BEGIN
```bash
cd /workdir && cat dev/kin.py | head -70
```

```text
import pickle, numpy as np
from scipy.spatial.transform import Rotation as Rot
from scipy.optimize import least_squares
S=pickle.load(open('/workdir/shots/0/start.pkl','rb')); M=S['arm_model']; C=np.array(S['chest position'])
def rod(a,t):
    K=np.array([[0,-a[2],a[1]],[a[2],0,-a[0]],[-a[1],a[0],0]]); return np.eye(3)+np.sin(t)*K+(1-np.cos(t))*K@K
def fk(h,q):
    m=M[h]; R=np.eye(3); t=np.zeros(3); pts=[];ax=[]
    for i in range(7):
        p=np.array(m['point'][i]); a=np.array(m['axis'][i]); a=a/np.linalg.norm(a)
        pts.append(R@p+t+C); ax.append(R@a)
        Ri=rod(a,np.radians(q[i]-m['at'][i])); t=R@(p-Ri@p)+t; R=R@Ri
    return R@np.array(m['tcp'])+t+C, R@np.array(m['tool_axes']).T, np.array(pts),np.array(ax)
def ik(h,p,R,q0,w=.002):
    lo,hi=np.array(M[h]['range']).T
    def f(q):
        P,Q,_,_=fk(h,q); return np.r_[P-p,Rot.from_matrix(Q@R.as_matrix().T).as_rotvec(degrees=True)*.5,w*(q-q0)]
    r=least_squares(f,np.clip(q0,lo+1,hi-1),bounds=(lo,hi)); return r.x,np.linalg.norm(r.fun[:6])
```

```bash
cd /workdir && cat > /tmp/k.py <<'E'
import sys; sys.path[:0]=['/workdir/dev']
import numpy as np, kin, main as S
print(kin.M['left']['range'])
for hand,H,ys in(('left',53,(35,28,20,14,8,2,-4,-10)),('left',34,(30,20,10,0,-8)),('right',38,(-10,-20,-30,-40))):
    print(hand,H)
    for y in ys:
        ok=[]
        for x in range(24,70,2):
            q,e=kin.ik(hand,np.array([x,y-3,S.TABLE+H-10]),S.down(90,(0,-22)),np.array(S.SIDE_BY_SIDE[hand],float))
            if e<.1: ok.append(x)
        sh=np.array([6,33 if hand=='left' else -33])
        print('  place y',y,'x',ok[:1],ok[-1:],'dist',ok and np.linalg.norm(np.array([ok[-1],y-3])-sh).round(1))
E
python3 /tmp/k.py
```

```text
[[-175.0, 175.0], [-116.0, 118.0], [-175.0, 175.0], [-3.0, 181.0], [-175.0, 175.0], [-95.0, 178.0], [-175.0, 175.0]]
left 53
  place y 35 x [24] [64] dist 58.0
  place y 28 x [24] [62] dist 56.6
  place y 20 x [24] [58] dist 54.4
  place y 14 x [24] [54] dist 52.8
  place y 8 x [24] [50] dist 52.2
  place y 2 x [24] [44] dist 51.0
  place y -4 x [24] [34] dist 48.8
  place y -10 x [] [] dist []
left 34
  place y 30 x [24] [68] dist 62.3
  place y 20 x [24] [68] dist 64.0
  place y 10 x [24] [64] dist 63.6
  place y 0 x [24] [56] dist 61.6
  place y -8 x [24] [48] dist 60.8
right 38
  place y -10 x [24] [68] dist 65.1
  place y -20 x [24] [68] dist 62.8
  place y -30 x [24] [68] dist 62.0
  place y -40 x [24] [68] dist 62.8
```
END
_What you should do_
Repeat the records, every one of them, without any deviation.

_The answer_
```bash
cd /workdir && cat dev/kin.py | head -70
```

```text
import pickle, numpy as np
from scipy.spatial.transform import Rotation as Rot
from scipy.optimize import least_squares
S=pickle.load(open('/workdir/shots/0/start.pkl','rb')); M=S['arm_model']; C=np.array(S['chest position'])
def rod(a,t):
    K=np.array([[0,-a[2],a[1]],[a[2],0,-a[0]],[-a[1],a[0],0]]); return np.eye(3)+np.sin(t)*K+(1-np.cos(t))*K@K
def fk(h,q):
    m=M[h]; R=np.eye(3); t=np.zeros(3); pts=[];ax=[]
    for i in range(7):
        p=np.array(m['point'][i]); a=np.array(m['axis'][i]); a=a/np.linalg.norm(a)
        pts.append(R@p+t+C); ax.append(R@a)
        Ri=rod(a,np.radians(q[i]-m['at'][i])); t=R@(p-Ri@p)+t; R=R@Ri
    return R@np.array(m['tcp'])+t+C, R@np.array(m['tool_axes']).T, np.array(pts),np.array(ax)
def ik(h,p,R,q0,w=.002):
    lo,hi=np.array(M[h]['range']).T
    def f(q):
        P,Q,_,_=fk(h,q); return np.r_[P-p,Rot.from_matrix(Q@R.as_matrix().T).as_rotvec(degrees=True)*.5,w*(q-q0)]
    r=least_squares(f,np.clip(q0,lo+1,hi-1),bounds=(lo,hi)); return r.x,np.linalg.norm(r.fun[:6])
```

```bash
cd /workdir && cat > /tmp/k.py <<'E'
import sys; sys.path[:0]=['/workdir/dev']
import numpy as np, kin, main as S
print(kin.M['left']['range'])
for hand,H,ys in(('left',53,(35,28,20,14,8,2,-4,-10)),('left',34,(30,20,10,0,-8)),('right',38,(-10,-20,-30,-40))):
    print(hand,H)
    for y in ys:
        ok=[]
        for x in range(24,70,2):
            q,e=kin.ik(hand,np.array([x,y-3,S.TABLE+H-10]),S.down(90,(0,-22)),np.array(S.SIDE_BY_SIDE[hand],float))
            if e<.1: ok.append(x)
        sh=np.array([6,33 if hand=='left' else -33])
        print('  place y',y,'x',ok[:1],ok[-1:],'dist',ok and np.linalg.norm(np.array([ok[-1],y-3])-sh).round(1))
E
python3 /tmp/k.py
```

```text
[[-175.0, 175.0], [-116.0, 118.0], [-175.0, 175.0], [-3.0, 181.0], [-175.0, 175.0], [-95.0, 178.0], [-175.0, 175.0]]
left 53
  place y 35 x [24] [64] dist 58.0
  place y 28 x [24] [62] dist 56.6
  place y 20 x [24] [58] dist 54.4
  place y 14 x [24] [54] dist 52.8
  place y 8 x [24] [50] dist 52.2
  place y 2 x [24] [44] dist 51.0
  place y -4 x [24] [34] dist 48.8
  place y -10 x [] [] dist []
left 34
  place y 30 x [24] [68] dist 62.3
  place y 20 x [24] [68] dist 64.0
  place y 10 x [24] [64] dist 63.6
  place y 0 x [24] [56] dist 61.6
  place y -8 x [24] [48] dist 60.8
right 38
  place y -10 x [24] [68] dist 65.1
  place y -20 x [24] [68] dist 62.8
  place y -30 x [24] [68] dist 62.0
  place y -40 x [24] [68] dist 62.8
```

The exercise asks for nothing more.